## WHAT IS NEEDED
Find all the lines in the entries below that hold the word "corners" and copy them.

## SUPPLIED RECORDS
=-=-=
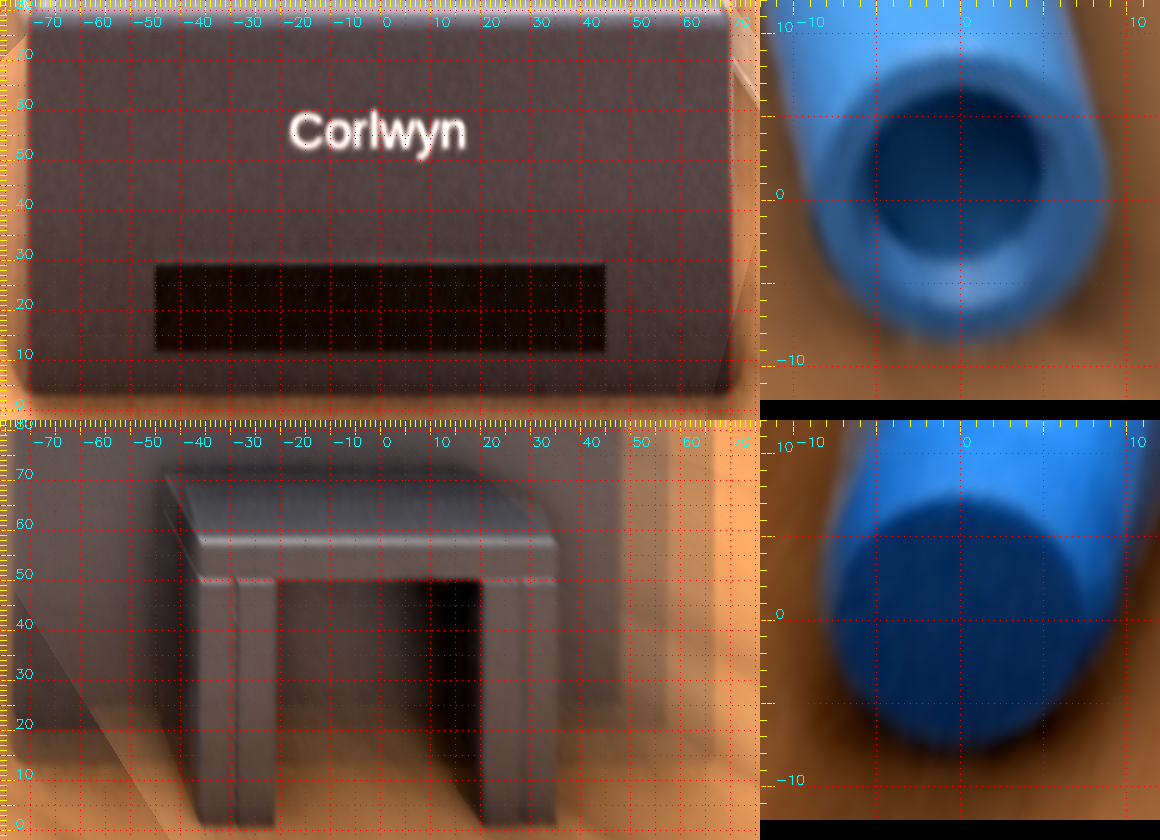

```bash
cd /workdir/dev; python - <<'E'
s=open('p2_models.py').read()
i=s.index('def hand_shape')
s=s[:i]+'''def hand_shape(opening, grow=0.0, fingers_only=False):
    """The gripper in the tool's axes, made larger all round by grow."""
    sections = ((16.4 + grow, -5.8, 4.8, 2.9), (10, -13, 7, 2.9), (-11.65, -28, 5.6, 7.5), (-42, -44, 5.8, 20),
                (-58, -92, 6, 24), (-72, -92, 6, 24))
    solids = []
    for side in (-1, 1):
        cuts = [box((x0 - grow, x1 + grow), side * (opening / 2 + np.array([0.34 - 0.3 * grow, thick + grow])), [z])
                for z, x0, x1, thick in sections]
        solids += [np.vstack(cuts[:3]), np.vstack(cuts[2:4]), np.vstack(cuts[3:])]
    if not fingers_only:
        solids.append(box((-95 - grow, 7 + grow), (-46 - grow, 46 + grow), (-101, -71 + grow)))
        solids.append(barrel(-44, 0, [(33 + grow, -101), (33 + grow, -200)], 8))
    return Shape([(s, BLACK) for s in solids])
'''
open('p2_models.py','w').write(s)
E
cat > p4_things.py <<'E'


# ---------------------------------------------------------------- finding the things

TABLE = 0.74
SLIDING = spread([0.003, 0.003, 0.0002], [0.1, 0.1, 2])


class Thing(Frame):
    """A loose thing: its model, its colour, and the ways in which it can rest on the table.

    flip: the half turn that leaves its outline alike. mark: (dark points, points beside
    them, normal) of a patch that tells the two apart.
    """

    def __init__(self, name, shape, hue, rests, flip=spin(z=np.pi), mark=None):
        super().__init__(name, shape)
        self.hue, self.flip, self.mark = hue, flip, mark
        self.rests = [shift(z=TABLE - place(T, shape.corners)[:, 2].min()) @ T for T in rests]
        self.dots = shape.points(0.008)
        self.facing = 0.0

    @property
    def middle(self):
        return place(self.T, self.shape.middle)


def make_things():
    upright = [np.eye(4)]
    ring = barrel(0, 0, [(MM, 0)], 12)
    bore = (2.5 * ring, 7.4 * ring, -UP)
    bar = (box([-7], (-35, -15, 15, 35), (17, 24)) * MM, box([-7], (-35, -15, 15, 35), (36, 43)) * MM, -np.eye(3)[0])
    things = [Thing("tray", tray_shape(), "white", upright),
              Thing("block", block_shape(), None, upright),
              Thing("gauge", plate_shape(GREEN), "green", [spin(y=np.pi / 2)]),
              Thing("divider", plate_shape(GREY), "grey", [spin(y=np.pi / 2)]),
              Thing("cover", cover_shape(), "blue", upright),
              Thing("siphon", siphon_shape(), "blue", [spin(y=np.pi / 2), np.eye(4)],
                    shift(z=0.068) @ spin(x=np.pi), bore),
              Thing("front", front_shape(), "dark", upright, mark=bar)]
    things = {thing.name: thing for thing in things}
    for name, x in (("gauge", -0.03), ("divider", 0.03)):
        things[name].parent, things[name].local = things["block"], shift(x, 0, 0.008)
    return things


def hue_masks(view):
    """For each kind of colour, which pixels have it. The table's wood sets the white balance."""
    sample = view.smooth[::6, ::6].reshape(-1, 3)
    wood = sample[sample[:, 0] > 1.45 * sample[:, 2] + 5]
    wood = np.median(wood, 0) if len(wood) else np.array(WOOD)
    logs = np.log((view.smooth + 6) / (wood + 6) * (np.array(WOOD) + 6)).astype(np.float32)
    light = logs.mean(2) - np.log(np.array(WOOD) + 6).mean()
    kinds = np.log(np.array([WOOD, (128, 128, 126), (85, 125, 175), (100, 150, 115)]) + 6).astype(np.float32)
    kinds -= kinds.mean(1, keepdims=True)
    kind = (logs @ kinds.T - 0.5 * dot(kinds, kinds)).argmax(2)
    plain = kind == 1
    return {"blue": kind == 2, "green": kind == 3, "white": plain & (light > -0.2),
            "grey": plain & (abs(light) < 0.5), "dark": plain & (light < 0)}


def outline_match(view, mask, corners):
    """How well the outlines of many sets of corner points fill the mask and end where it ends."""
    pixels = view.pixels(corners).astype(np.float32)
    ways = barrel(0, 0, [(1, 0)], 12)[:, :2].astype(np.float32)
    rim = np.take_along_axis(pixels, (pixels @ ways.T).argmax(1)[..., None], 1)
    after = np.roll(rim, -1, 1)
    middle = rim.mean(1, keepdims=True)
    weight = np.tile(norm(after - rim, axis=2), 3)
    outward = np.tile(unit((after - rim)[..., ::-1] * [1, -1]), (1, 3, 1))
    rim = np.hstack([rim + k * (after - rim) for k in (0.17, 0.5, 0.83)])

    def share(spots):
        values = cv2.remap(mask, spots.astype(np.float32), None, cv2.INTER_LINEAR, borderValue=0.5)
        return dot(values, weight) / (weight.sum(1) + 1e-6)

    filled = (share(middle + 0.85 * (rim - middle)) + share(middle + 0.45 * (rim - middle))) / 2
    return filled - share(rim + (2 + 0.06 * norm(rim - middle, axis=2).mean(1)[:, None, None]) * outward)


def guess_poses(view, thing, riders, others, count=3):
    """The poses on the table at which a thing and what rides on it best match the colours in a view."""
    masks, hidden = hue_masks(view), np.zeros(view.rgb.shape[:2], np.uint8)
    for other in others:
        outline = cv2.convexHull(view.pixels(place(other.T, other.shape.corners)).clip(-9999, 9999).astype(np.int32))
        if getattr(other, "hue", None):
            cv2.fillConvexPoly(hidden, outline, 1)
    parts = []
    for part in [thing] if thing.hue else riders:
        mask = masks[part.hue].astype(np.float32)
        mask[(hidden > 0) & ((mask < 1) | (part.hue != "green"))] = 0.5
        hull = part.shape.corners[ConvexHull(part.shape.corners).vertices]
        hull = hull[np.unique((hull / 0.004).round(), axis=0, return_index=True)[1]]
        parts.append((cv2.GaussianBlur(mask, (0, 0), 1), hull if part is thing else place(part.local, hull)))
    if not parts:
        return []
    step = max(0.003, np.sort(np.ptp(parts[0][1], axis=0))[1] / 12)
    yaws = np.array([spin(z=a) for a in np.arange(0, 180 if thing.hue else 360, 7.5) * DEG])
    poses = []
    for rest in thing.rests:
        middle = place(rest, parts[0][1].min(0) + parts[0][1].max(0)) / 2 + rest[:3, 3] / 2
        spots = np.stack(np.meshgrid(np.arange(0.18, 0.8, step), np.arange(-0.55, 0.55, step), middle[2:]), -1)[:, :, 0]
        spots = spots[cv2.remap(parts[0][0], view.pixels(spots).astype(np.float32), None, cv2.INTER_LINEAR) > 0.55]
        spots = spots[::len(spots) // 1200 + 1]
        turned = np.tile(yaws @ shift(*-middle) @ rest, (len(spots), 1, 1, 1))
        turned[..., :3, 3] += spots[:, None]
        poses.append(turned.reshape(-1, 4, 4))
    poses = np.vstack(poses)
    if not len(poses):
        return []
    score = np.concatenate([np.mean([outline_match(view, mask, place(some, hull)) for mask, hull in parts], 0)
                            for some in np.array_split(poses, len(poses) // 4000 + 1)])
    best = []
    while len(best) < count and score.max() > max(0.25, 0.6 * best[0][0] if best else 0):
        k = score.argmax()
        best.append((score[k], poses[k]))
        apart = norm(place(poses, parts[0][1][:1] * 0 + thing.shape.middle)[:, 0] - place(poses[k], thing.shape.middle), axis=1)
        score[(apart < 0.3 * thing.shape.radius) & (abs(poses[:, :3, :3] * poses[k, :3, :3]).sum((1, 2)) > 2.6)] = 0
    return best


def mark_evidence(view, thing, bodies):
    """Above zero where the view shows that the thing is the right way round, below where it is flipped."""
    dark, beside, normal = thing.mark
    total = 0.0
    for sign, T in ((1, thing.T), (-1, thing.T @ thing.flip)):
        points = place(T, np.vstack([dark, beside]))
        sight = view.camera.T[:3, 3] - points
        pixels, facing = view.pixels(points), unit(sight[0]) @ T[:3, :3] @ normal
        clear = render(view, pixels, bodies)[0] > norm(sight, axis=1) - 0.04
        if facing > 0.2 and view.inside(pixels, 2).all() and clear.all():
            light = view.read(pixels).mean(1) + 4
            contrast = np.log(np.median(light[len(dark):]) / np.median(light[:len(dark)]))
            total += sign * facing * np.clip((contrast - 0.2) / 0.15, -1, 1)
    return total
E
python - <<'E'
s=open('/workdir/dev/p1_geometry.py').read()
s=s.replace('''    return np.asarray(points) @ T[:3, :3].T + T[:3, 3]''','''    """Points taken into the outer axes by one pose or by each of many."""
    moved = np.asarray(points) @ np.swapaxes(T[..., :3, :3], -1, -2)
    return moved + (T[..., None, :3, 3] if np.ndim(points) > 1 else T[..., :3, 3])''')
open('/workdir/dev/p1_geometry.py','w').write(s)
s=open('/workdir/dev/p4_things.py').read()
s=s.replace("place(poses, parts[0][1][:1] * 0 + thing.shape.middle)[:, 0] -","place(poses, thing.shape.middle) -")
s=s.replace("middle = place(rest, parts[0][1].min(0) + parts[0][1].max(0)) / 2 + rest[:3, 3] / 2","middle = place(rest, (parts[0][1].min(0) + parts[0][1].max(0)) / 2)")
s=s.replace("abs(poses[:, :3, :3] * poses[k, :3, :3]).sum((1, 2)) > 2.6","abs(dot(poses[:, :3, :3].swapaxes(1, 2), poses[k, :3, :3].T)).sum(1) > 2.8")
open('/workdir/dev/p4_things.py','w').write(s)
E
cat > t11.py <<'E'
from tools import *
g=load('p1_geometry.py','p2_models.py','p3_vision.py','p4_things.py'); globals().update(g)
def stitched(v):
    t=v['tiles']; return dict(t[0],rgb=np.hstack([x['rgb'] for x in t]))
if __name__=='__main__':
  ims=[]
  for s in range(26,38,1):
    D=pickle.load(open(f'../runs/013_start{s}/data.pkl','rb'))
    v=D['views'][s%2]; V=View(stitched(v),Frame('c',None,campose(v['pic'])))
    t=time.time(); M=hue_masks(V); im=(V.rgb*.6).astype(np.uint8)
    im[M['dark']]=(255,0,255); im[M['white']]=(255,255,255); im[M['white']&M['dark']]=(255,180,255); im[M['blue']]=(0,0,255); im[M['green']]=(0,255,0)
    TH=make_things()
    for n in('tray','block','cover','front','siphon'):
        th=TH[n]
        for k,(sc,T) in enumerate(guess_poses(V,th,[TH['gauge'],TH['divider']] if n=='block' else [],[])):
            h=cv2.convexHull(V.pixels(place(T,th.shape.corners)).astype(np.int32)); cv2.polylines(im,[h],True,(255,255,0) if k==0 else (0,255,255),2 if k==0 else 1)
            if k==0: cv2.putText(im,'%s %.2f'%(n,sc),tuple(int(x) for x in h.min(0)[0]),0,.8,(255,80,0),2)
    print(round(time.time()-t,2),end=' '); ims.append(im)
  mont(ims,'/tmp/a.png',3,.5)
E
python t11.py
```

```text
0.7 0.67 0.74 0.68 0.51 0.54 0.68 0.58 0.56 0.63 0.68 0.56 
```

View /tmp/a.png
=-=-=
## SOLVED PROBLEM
        self.rests = [shift(z=TABLE - place(T, shape.corners)[:, 2].min()) @ T for T in rests]
def outline_match(view, mask, corners):
    pixels = view.pixels(corners).astype(np.float32)
        outline = cv2.convexHull(view.pixels(place(other.T, other.shape.corners)).clip(-9999, 9999).astype(np.int32))
        hull = part.shape.corners[ConvexHull(part.shape.corners).vertices]
            h=cv2.convexHull(V.pixels(place(T,th.shape.corners)).astype(np.int32)); cv2.polylines(im,[h],True,(255,255,0) if k==0 else (0,255,255),2 if k==0 else 1)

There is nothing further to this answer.